I doubt there's a ton more demand for transit to downtown Minneapolis in the northern reaches of NE, but building stops at Lowry and Broadway or so would be a nice upgrade for 17 riders, and could potentially even allow the NE segment of the 17 (which seems to me to be responsible for a lot of the reliability problems with the 17) to be replaced with a crosstown of some sort. Maybe NEers would be more likely to take the Green Line if the first leg of their trip was rail...
"Who rescued whom!"

exiled_antipodean
Landmark Center
Posts: 277
Joined: December 3rd, 2012, 8:20 am

Re: Northstar Commuter Rail

Postby exiled_antipodean » July 19th, 2014, 8:11 pm

I concur that adding stations in Northeast could be effective. The train is going pretty slowly through NE, so the time penalty for braking, dwelling, accelerating would be pretty minor in the scheme of things for people getting on up the line.

There looks to be room near Lowry to add a basic station by 7th St NE, but Broadway would be more challenging, since the line is grade separated there. Vertical circulation would make a station more expensive.
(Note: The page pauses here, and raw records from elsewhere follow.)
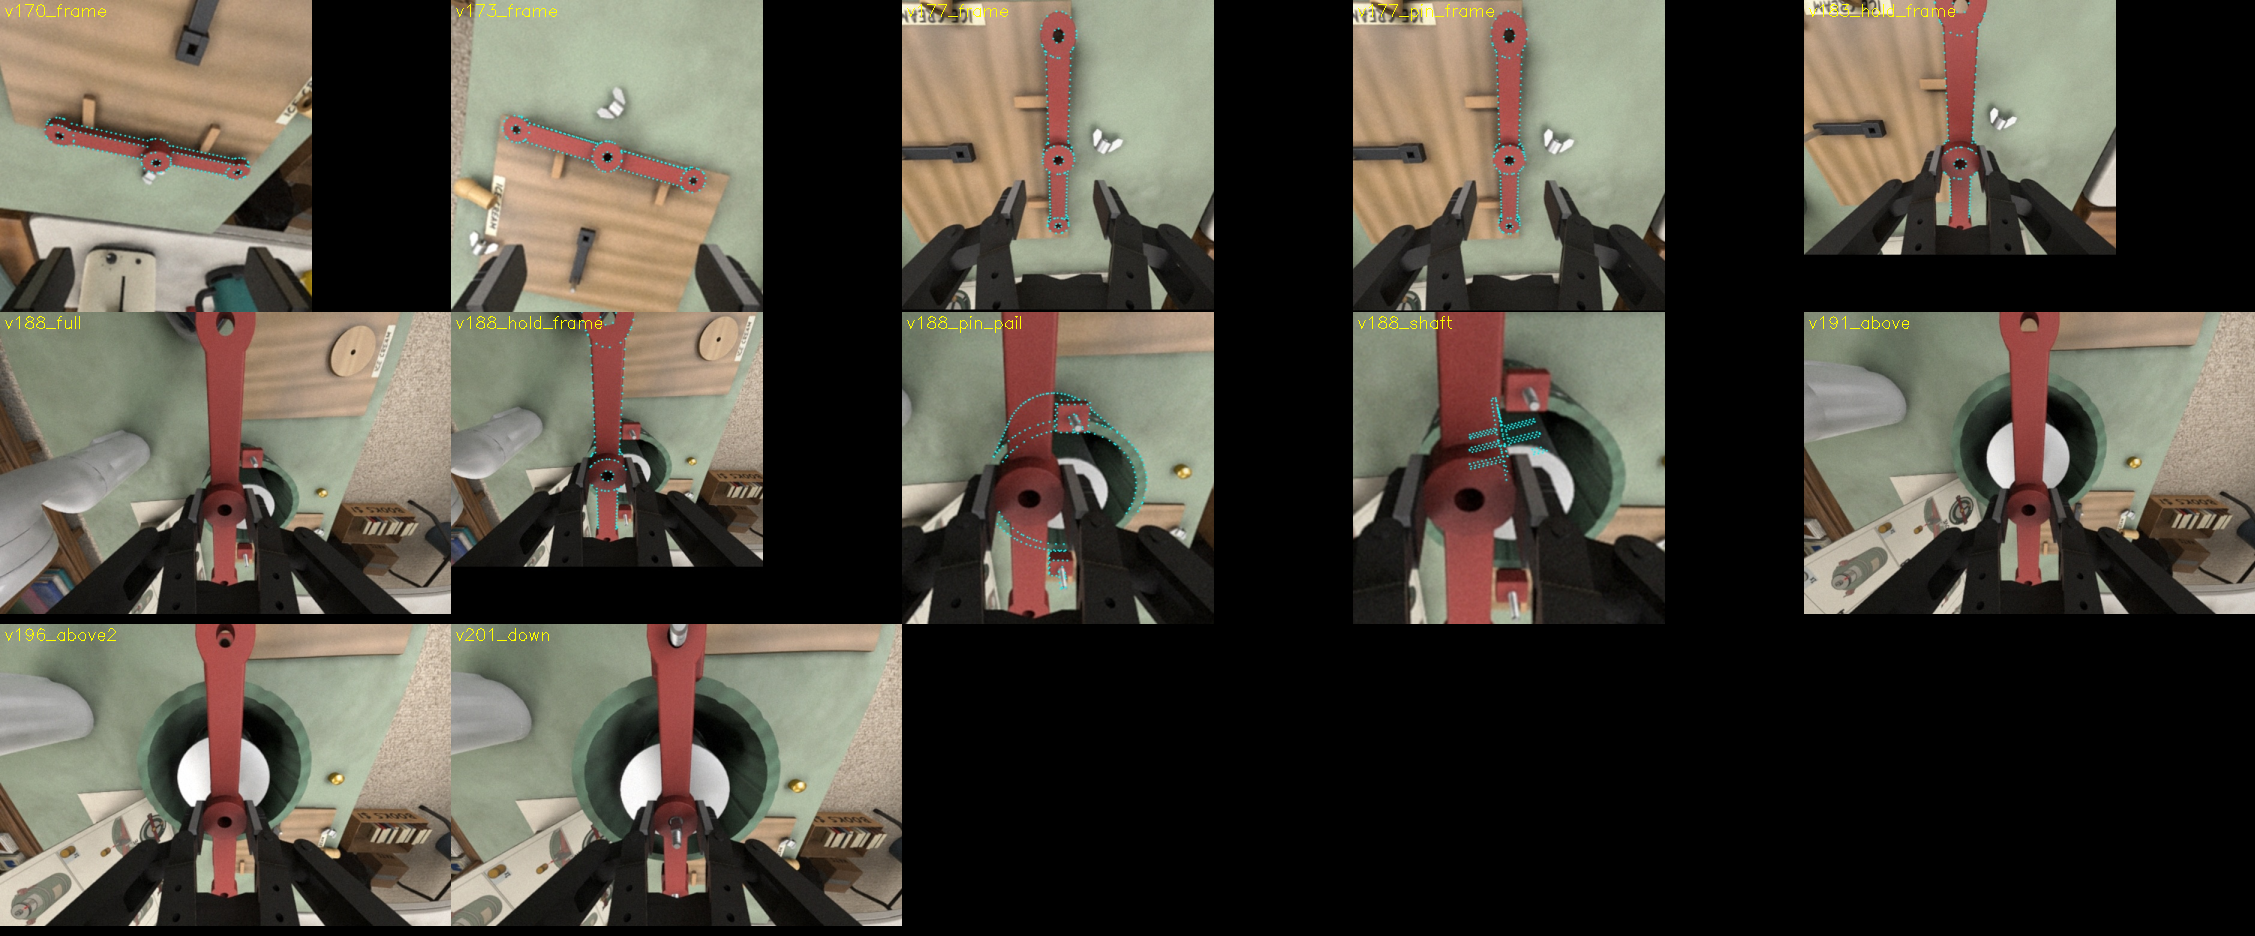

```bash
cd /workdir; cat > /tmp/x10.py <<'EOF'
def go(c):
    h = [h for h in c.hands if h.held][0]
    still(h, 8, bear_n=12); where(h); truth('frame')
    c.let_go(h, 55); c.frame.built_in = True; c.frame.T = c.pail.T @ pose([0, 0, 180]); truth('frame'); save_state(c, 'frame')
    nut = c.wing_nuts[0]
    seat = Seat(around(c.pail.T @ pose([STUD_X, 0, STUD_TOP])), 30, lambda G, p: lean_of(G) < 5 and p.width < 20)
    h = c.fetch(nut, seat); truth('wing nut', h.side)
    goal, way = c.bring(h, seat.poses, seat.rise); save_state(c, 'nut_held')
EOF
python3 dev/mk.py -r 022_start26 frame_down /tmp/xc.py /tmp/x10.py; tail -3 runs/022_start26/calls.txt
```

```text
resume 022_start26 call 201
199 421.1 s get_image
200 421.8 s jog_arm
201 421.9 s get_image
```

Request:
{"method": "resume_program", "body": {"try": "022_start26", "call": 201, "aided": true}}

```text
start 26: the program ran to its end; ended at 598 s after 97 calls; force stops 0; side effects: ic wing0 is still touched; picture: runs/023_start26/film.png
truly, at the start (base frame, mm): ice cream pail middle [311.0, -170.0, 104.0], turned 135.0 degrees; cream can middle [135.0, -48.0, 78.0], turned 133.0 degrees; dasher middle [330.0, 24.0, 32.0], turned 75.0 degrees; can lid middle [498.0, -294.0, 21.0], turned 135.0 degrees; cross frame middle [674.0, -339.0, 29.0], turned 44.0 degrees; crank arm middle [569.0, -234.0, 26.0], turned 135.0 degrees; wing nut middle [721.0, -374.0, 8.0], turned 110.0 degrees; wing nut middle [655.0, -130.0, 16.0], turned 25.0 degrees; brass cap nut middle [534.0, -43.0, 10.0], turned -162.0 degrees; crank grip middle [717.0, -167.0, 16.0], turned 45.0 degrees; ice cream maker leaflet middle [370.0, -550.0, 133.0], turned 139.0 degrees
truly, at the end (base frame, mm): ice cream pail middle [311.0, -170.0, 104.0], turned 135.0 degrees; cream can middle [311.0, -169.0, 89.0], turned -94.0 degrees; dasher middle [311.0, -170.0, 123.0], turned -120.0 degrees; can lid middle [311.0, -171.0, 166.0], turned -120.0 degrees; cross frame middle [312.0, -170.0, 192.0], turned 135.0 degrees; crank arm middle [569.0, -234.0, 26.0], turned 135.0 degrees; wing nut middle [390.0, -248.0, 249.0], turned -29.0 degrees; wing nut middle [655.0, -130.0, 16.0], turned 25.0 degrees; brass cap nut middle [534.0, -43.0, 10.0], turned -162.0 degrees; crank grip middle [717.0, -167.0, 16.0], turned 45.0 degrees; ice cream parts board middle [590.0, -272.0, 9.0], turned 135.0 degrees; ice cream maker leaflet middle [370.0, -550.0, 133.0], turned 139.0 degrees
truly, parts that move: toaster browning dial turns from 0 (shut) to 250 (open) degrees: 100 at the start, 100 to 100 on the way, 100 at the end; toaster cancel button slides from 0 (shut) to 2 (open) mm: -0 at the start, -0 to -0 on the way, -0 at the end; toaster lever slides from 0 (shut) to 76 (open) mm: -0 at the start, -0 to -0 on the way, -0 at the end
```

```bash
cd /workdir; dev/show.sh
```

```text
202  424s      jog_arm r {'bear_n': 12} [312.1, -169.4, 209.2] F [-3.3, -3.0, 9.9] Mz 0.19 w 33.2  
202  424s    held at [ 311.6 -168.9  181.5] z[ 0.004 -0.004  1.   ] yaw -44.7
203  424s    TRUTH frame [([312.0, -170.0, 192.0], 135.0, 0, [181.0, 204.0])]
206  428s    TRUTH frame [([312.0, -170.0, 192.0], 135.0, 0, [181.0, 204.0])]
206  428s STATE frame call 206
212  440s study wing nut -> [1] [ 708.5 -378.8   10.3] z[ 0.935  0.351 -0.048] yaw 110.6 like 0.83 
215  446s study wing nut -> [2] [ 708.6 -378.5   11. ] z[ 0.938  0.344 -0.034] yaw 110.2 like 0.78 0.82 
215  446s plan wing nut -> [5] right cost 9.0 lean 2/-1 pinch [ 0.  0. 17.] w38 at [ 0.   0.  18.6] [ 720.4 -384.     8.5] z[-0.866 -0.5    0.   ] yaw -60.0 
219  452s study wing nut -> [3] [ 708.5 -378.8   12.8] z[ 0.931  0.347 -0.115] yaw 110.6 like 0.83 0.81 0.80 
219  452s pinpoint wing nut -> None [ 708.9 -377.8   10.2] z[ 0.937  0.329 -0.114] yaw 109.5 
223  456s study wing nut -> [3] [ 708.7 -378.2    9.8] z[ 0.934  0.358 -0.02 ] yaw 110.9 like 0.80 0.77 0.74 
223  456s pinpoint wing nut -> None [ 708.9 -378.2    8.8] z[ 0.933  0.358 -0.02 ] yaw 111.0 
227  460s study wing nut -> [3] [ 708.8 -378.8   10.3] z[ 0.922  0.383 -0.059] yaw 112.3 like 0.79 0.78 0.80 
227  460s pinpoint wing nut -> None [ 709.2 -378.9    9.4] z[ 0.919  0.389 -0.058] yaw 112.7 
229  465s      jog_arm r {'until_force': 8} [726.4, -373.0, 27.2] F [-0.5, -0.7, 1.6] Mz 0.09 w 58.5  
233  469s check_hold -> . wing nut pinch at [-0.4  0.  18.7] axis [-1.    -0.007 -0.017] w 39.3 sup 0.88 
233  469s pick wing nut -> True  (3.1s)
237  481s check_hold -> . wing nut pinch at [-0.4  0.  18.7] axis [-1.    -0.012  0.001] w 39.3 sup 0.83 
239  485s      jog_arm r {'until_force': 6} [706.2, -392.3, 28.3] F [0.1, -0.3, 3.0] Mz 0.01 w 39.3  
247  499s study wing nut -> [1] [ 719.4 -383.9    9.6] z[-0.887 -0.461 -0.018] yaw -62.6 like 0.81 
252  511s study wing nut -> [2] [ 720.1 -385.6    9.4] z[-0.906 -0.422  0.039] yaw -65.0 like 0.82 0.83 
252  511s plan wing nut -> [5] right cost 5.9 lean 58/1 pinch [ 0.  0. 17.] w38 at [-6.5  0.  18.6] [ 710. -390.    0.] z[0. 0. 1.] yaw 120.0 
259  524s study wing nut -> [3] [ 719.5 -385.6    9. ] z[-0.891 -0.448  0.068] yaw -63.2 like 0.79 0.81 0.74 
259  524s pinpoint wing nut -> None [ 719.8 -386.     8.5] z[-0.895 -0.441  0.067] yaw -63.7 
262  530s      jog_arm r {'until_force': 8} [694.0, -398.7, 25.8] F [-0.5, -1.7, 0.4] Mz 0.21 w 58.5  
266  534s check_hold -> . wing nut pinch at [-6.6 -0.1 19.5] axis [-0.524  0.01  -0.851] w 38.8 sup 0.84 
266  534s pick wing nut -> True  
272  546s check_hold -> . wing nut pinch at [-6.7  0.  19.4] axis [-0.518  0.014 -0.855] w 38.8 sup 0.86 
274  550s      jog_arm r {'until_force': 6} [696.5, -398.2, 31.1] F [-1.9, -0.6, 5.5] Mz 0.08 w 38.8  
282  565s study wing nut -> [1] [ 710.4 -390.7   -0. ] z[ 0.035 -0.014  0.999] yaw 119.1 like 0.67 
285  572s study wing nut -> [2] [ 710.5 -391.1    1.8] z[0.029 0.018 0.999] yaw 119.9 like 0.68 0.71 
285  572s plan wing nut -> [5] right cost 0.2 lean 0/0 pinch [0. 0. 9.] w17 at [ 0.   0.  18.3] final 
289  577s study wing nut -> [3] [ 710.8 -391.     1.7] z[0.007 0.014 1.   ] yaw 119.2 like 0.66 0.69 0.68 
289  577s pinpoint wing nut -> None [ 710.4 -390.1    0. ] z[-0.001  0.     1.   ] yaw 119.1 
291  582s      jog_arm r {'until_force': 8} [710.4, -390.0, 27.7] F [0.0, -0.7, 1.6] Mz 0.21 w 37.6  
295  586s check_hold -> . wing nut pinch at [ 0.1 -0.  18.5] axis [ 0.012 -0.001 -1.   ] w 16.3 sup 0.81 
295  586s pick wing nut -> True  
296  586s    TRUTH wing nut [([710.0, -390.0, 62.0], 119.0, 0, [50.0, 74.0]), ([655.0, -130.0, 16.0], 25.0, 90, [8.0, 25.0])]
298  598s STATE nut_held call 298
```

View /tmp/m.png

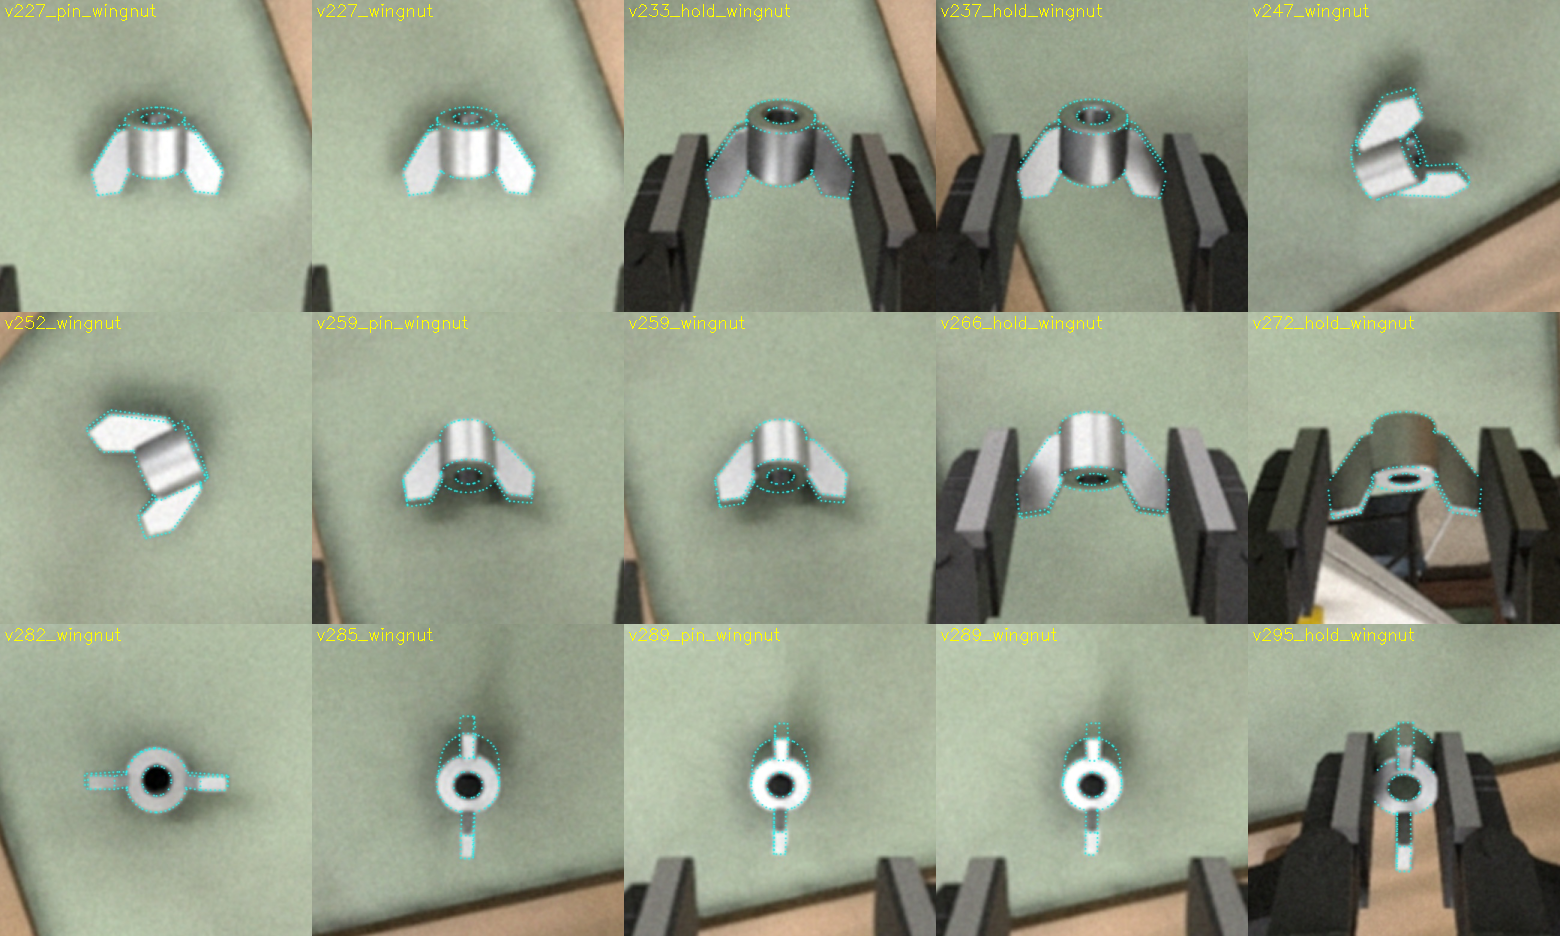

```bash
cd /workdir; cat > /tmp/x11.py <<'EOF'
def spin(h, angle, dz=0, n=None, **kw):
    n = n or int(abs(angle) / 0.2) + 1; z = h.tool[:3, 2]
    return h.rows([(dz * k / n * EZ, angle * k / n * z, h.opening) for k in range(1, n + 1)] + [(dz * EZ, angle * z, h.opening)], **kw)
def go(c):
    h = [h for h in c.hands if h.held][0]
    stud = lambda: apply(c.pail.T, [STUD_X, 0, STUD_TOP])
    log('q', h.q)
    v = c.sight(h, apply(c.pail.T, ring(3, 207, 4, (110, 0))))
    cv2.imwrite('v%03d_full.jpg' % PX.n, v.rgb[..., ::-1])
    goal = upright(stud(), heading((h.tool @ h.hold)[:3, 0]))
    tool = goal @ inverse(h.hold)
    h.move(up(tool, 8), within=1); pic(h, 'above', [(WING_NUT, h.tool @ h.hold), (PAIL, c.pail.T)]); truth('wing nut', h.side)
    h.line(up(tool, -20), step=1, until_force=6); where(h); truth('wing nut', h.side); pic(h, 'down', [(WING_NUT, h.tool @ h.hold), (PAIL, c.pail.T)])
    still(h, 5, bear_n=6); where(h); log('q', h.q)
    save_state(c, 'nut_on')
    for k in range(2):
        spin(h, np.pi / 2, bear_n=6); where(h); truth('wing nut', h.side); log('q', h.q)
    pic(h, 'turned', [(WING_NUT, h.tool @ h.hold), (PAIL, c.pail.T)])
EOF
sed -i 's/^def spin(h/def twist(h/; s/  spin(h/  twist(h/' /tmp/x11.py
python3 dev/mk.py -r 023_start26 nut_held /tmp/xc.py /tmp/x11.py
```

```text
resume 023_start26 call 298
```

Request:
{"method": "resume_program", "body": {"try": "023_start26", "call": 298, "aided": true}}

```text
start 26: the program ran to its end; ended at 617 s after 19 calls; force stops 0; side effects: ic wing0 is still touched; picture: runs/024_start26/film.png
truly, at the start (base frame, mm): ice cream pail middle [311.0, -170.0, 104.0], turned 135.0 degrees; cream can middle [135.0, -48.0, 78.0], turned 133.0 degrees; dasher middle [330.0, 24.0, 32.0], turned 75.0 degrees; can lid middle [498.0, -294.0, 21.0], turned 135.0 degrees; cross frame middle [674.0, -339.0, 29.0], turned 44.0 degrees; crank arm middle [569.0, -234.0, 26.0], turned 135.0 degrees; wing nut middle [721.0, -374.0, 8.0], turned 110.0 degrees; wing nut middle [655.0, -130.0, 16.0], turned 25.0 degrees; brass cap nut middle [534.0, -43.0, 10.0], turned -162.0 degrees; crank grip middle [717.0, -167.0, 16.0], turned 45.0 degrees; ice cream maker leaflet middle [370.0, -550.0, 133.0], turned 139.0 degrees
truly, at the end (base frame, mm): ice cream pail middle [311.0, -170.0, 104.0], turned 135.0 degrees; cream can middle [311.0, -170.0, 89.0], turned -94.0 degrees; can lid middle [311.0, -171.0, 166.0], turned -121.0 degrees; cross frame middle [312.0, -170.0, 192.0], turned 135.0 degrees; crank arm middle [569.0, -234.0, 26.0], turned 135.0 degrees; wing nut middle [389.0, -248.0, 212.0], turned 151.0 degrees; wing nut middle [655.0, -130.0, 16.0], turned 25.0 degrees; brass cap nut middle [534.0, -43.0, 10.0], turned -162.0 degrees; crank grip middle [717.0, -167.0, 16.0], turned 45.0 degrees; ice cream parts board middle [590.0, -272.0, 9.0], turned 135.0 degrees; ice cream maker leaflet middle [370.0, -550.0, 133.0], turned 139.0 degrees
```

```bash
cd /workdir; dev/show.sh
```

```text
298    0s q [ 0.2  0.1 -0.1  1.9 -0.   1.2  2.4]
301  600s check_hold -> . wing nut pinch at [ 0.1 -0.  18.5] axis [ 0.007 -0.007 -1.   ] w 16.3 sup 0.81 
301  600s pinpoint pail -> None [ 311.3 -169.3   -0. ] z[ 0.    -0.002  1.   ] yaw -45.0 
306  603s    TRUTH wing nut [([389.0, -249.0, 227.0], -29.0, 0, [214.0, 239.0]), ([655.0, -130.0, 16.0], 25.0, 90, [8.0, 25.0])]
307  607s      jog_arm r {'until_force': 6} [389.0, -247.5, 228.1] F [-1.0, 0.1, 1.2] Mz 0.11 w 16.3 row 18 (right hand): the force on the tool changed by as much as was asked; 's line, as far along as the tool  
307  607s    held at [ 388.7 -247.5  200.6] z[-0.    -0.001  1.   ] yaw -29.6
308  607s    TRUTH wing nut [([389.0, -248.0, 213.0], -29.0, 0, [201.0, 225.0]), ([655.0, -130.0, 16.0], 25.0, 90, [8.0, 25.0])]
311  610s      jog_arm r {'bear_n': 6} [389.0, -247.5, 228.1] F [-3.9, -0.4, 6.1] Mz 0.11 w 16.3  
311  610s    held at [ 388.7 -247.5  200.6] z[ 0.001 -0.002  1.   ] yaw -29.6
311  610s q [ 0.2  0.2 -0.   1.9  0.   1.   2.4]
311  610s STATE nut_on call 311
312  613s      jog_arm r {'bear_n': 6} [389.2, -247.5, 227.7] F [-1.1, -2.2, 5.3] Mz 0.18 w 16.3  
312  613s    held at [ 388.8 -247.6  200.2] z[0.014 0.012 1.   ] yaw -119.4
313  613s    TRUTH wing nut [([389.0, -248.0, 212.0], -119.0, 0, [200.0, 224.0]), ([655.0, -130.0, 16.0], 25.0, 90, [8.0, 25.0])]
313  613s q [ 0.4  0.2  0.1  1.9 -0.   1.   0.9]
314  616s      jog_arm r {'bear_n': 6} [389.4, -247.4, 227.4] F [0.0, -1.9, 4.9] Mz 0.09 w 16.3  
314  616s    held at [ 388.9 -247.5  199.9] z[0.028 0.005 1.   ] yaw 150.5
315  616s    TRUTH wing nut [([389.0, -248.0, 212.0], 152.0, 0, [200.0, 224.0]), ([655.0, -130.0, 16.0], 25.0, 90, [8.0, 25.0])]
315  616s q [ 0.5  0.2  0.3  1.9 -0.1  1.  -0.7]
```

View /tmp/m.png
Because the grid is pretty complete in NE walkable access would be pretty good for a half-mile radius.

xandrex
Wells Fargo Center
Posts: 1358
Joined: January 30th, 2013, 11:14 am

Re: Northstar Commuter Rail

Postby xandrex » July 19th, 2014, 11:42 pm

If NE gets a station, I think it only makes sense to put it in the densest portion (and an area that is growing and has a lot of amenities) - we have a bunch of free space at 1st and University with the Superior Plating site leveled. Why not push for a walk-up station as part of the project? Seems like it could be done fairly cheaply, especially in conjunction with another project.

mulad
Moderator
Posts: 2802
Joined: June 4th, 2012, 6:30 pm
Location: Saint Paul
Contact:

Re: Northstar Commuter Rail

Postby mulad » July 20th, 2014, 12:23 am

Hopefully the existing grade separations can be used in place of new pedestrian bridges/tunnels, and they'd just have to worry about how to get people from street level up or down to the platform. I think ramps would probably work fine in some cases, which would remove the cost of elevators. I suppose the simplest option by Lowry would be to put the station in the diagonal segment between Lowry Avenue (which carries route 32 buses) and Washington Street (carrying route 17). You need 425 feet for a standard-sized Northstar platform, and it looks like the distance from the near sides of those streets is 635 feet, so there's just over 100 feet on each end to play with for ramps. Should be doable, but still requires some switchbacks to make it fit (maximum slope for ADA is 1 foot of rise for every 12 feet of length, plus flat spots for every 2.5 feet of rise).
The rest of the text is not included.